Путешествие мое было благополучно, хотя три раза чинил я коляску, но слава богу – на месте, т. е. на станции, и не долее 2-х часов en tout[301].

Второй № «Современника» очень хорош, и ты скажешь мне за него спасибо. Я сам начинаю его любить и, вероятно, займусь им деятельно.

27 мая 1836.

Вот тебе анекдот о моем Сашке. Ему запрещают (не знаю зачем) просить, чего ему хочется. На днях говорит он своей тетке: «Азя! дай мне чаю: я просить не буду».

Итак, мы видим, Пушкин с мая месяца жил уже на даче – на Каменном острову. В отсутствие его{702}, материалы, приготовленные им для 11-го № «Современника», были приведены в порядок и напечатаны людьми, которым он поверил эту работу. Он нашел второй том «Современника» очень хорошим. Книжка вышла в июне месяце. Одобрение цензора на ней помечено 30-м числом июня 1836 года.
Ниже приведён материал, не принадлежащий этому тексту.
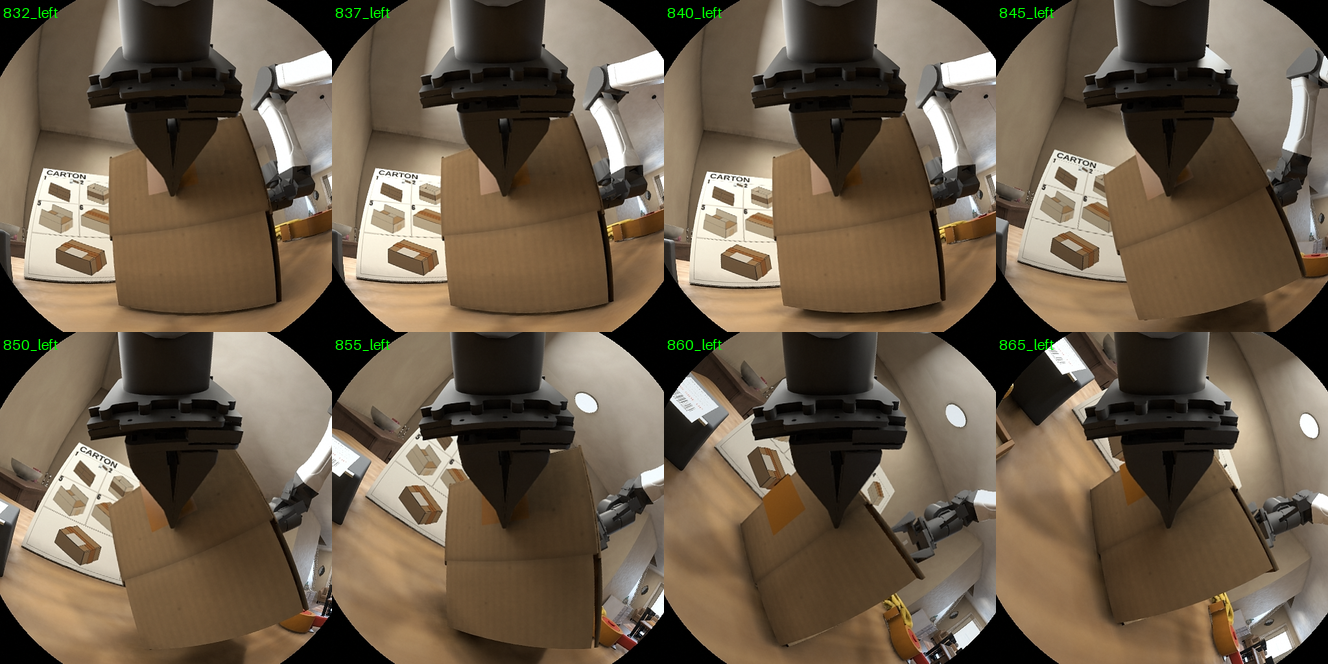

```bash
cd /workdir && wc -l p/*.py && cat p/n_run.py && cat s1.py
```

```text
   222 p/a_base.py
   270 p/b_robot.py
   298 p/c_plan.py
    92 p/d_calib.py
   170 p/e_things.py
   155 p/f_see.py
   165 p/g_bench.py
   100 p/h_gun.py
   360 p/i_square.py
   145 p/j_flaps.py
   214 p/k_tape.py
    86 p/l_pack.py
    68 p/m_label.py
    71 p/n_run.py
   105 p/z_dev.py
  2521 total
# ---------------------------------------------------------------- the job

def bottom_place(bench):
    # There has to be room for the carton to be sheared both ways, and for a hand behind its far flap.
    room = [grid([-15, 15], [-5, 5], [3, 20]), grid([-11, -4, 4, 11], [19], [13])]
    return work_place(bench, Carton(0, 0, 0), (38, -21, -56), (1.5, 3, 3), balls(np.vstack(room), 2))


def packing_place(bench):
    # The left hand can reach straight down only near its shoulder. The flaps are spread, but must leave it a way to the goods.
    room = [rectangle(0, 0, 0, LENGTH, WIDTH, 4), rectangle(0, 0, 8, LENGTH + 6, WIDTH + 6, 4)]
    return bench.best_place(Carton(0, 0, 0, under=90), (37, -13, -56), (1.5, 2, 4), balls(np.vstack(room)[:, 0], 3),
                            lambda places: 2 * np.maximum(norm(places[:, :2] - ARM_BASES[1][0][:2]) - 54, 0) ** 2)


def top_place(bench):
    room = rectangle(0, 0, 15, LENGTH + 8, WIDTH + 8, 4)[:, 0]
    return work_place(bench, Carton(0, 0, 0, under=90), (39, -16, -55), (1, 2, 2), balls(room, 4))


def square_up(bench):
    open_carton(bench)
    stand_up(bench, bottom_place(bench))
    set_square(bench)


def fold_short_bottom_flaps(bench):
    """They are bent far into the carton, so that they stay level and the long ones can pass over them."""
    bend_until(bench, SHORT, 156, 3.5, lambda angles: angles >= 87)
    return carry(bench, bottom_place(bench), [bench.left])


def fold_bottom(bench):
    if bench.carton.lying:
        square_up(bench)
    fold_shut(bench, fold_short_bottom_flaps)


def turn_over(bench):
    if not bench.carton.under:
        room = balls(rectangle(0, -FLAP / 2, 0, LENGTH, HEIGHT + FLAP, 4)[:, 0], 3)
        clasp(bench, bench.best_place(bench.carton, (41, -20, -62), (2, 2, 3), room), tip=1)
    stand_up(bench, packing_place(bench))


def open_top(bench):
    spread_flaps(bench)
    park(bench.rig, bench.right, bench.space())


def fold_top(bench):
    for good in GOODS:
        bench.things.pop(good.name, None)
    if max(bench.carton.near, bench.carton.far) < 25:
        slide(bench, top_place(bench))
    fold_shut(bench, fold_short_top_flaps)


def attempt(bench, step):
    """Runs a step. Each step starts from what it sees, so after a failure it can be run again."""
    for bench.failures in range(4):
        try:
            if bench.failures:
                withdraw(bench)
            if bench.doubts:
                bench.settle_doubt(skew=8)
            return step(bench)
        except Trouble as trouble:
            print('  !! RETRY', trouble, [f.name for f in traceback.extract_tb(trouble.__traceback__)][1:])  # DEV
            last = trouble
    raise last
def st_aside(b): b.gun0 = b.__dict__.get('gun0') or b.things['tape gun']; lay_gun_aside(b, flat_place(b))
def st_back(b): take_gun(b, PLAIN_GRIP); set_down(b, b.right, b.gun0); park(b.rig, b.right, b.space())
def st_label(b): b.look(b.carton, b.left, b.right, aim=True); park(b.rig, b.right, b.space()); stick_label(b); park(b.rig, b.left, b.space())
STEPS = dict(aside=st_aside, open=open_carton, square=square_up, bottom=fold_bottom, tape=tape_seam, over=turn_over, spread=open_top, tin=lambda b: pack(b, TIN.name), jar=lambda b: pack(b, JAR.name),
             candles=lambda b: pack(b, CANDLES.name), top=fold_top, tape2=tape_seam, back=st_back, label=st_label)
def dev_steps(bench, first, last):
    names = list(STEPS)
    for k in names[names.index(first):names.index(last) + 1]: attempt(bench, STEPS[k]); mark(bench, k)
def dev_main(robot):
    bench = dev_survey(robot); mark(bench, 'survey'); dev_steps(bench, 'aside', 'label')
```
Из собственных его статей второй № «Современника» содержал известие о Российской Академии{703}, предисловие к запискам Н.А. Дуровой и, вероятно, то объявление от редакции журнала, в которой она принимает на себя вину напечатания «Хроники русского в Париже» (А. Тургенева) без исправлений в слоге и отвечает на нападки журналов, усмотревших в записках Эоловой Арфы{704} только погрешности против языка и внешней формы. Последние слова этого объявления, имеющие совершенно характер пушкинский, выписываем:



«…Можно было бы, и по некоторым отношениям следовало бы для порядка, дать этим разбросанным чертам стройное единство, облачить в литературную форму. Но мы предпочли сохранить в нем[302] живой, теплый, внезапный отпечаток мыслей, чувств, впечатлений, городских вестей, булеварных, академических, салонных, кабинетных движений, так сказать, стенографировать эти горячие следы, эту лихорадку парижской жизни; впрочем, кажется, мы и не ошиблись в своем предпочтении. По всем отзывам образованных и просвещенных людей, парижская хроника возбудила живейшее любопытство и внимание. Даже и тупые печатные замечания подтвердили нас в убеждении, что способ, нами избранный, едва ли не лучший. Вкус иных людей может служить всегда надежным и неизменным руководством, стоит только выворотить вкус их наизнанку. То, чего они оценить не могли, что показалось им неприличным, неуместным, то, без сомнения, имеет внутреннее многоценное достоинство, следовательно, не их имеем в виду в настоящем объяснении. Но мы желали только, по обязанности редакторской, приняв на себя всю ответственность за произвольное напечатание помянутых выписок, отклонить ее от того, который писал их, забывая, что есть книгопечатание на белом свете»{705}.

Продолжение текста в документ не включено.